Can I use PyOpenCL in integration with Scipy to perform Differential Evolution in parallel with GPU?

Question

I got my code for simulating a multivariate regression model to work using the Differential Evolution, and even got the multiprocessing option to help out in reducing runtime. However, with 7 independent variables with 10 values each and matrix operations on 21 100+ element matrices takes a bit of time to work on 24 cores.
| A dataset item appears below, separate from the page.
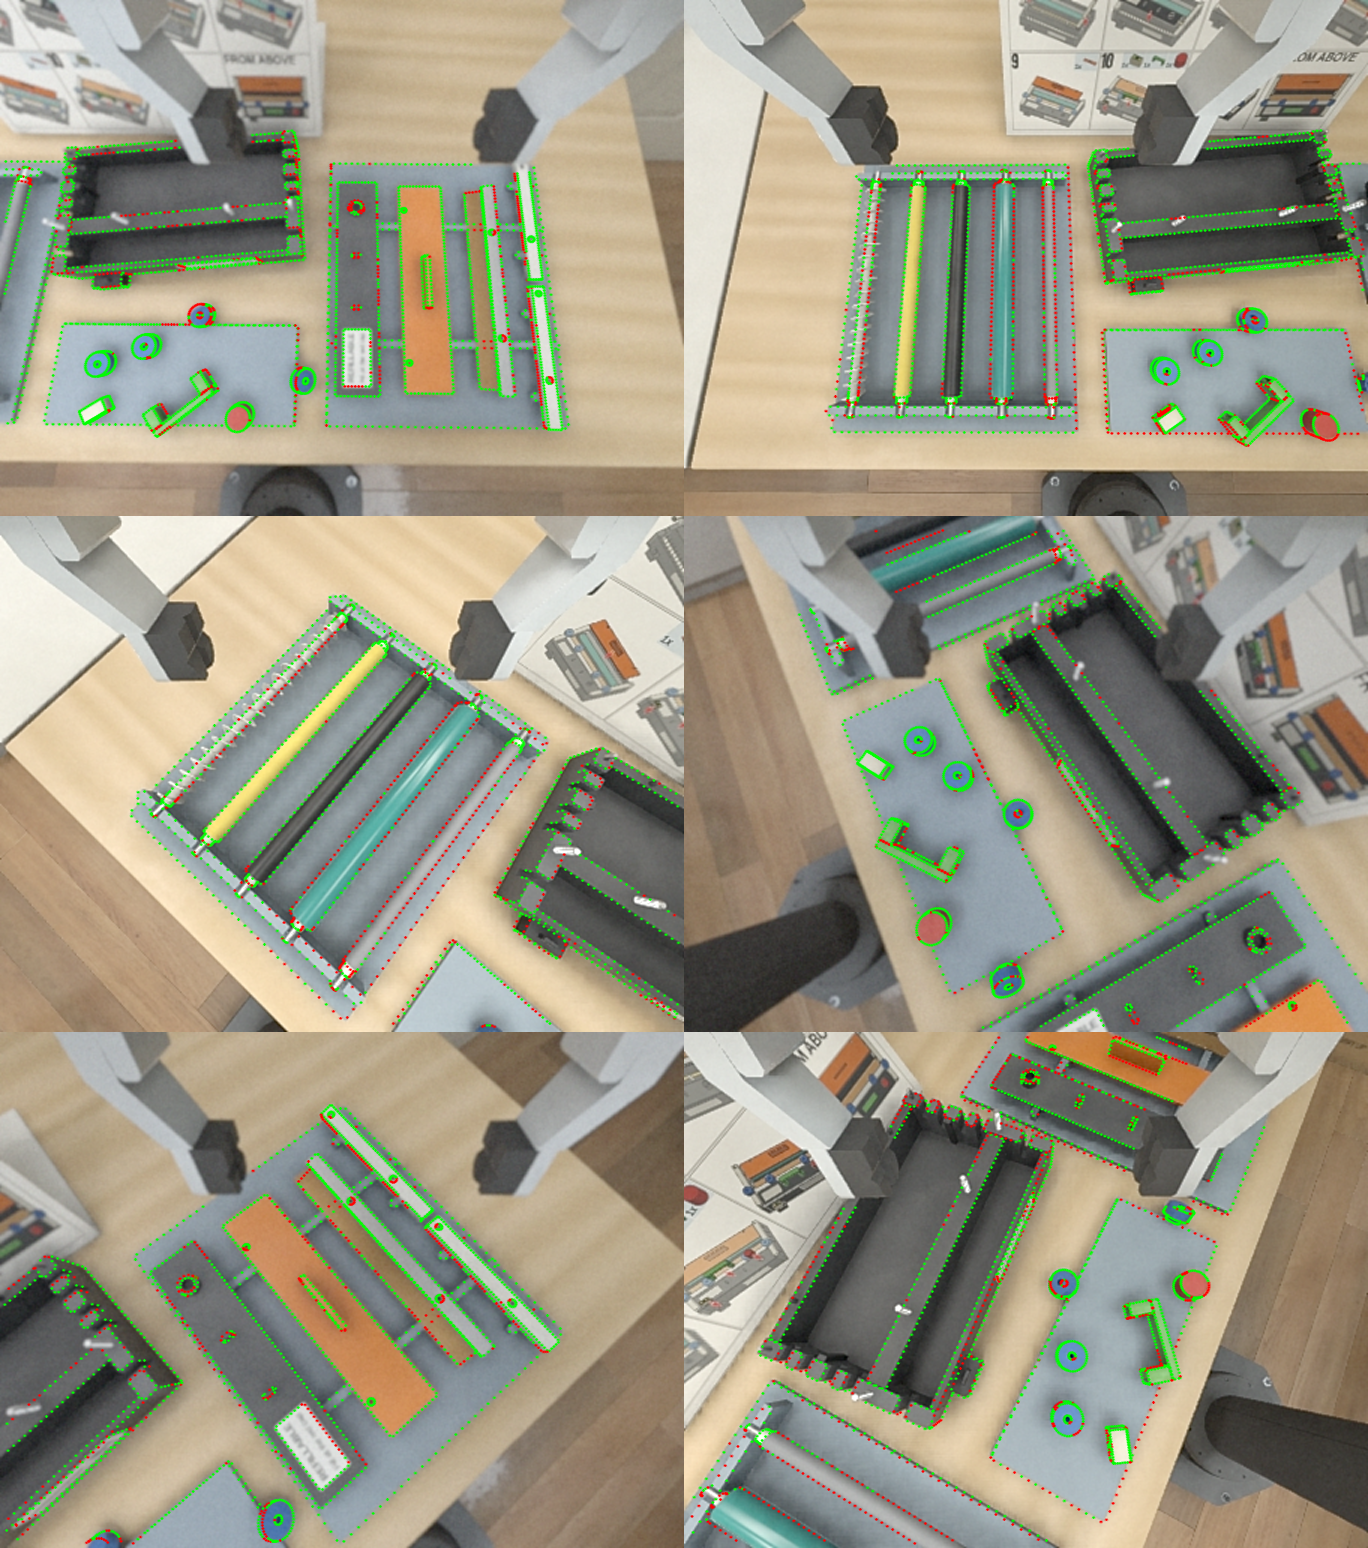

I don't have much experience with multiprocessing with PyOpenCL, so I wanted to ask if it's worth entering into and trying to integrate the two to work on the GPU. I've attached the code snippet of 3 variables and 3 values for reference:

import scipy.optimize as op
import numpy as np

def func(vars, *args):
    res = []
    x = []
    for i in args[1:]:
        if len(res) + 1 > len(args)//2:
            x.append(i)
            continue
        res.append(np.array(i).T)
    
    f1 = 0
    for i in range(len(x[0])):
        for j in range(len(x[1])):
            diff = (vars[0]*x[0][i] + vars[1])*(vars[2]*x[1][j]*x[1][j] + vars[3]*x[1][j] + vars[4])*(vars[5]*50*50 + vars[6]*50 + vars[7])
            f1 = f1 + abs(res[0][i][j] - diff) # ID-Pitch
    
    f2 = 0
    for i in range(len(x[0])):
        for j in range(len(x[2])):
            diff = (vars[0]*x[0][i] + vars[1])*(vars[5]*x[2][j]*x[2][j] + vars[6]*x[2][j] + vars[7])*(vars[2]*10*10 + vars[3]*10 + vars[4])
            f2 = f2 + abs(res[1][i][j] - diff) # ID-Depth
    
    f3 = 0
    for i in range(len(x[1])):
        for j in range(len(x[2])):
            diff = (vars[2]*x[1][i]*x[1][i] + vars[3]*x[1][i] + vars[4])*(vars[5]*x[2][j]*x[2][j] + vars[6]*x[2][j] + vars[7])*(vars[0]*3.860424005 + vars[1])
            f3 = f3 + abs(res[2][i][j] - diff) # Pitch-Depth
    return f1 + f2 + f3


def main():
    res1 = [[134.3213274,104.8030828,75.28483813],[151.3351445,118.07797,84.82079556],[135.8343927,105.9836392,76.1328857]]
    res2 = [[131.0645086,109.1574174,91.1952225],[54.74920444,30.31300092,17.36537062],[51.8931954,26.45139822,17.28693162]]
    res3 = [[131.0645086,141.2210331,133.3192429],[54.74920444,61.75898314,56.52756593],[51.8931954,52.8191817,52.66531712]]
    x1 = np.array([3.860424005,7.72084801,11.58127201])
    x2 = np.array([10,20,30])
    x3 = np.array([50,300,500])
    interval = (-20,20)
    bds = [interval,interval,interval,interval,interval,interval,interval,interval]
    res = op.differential_evolution(func, bounds=bds, workers=-1, maxiter=100000, tol=0.01, popsize=15, args=([1,2,2], res1, res2, res3, x1, x2, x3))
    print(res)
    
if __name__ == '__main__':
    main()

Answer 1

firstly, yes it's possible, and func can be a function that will send the data to the GPU then wait for the computationts to finish then transfer the data back to the RAM and return it to scipy.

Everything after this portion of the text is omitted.